How to bind people’s attention to your media content

  1. One method is to deploy exaggeration. There’s some neurological evidence to support the tendency for people to be fascinated by exaggerated shapes, faces, compositions, colours, sounds — and overstatement, e.g. overstating the case for knots. See blog post Exaggeration.
  2. Another technique is to remind audiences from time to time that whatever you are presenting is after all not for real. This is the gist of Brechtian theatre: to take audiences behind the scenes, to “alienate the familiar” by jumping out of the immersive reality of the drama, as at the end of Mrs Brown’s Boys or Miranda, where the camera pulls back to show the studio setting or the actors break out of character and into a song — though this can occur throughout, as in Brecht’s play The Resistible Rise of Arturo Ui. (See Youtube trailer.) It’s to expose the tangle of cables and ropes holding up the scaffolding behind the sets, curtains, and green screen.
  3. A third approach is to keep audiences in suspense. Keep them hanging (as if from a cliff), to delay gratification. (See post Delayed gratification.) The knotting metaphor again comes into play here: the threads are left untied, the knot tying the two ends of the rope together remains secure, but the rope starts to creak, the fibres snap and unravel and …

References

  • Brecht, Bertolt. 1964. A short organum for the theatre.
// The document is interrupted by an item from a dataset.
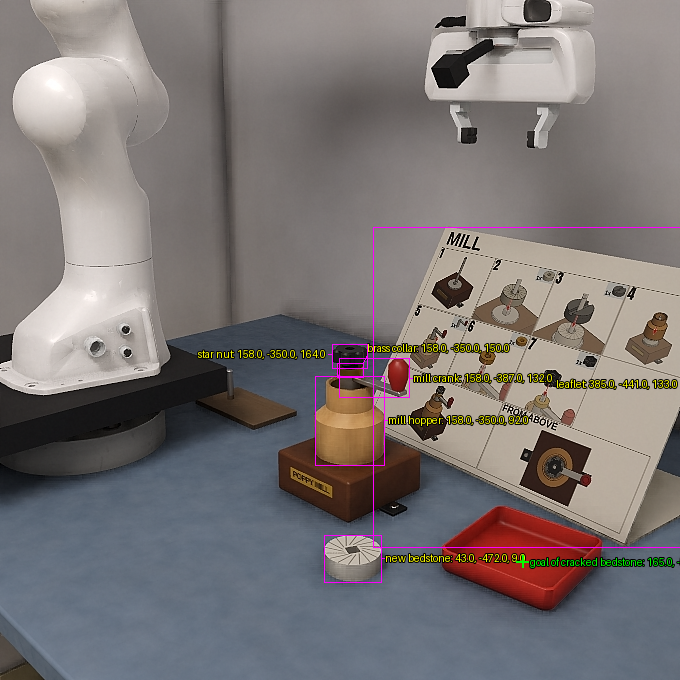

In J. Willett (ed.), Brecht on Theatre: The Development of an Aesthetic: 179-205. London: Methuen.
  • Ingold, Tim. 2013. Of blocks and knots: Architecture as weaving. The Architectural Review, (October)26-27.

Notes

  • See blog posts Audience disengagement, Lego logicsWe are all entertainers, and Back of shop.
  • I discuss the mechanical and philosophical operations of the wedge in The Tuning of Place. It’s related to blocks and fine tuning.
  • The image above is of some filming in a square in Warsaw, taken last summer.
  • Tim Ingold presented an engaging lecture here in ESALA yesterday about the knot.
  • Celebration of the knot looks a bit like philosophical justification for parametric architecture, much of which is fibres and threads, though I don’t think Ingold intends this. Here’s a random selection of parametric tangles from Google Image.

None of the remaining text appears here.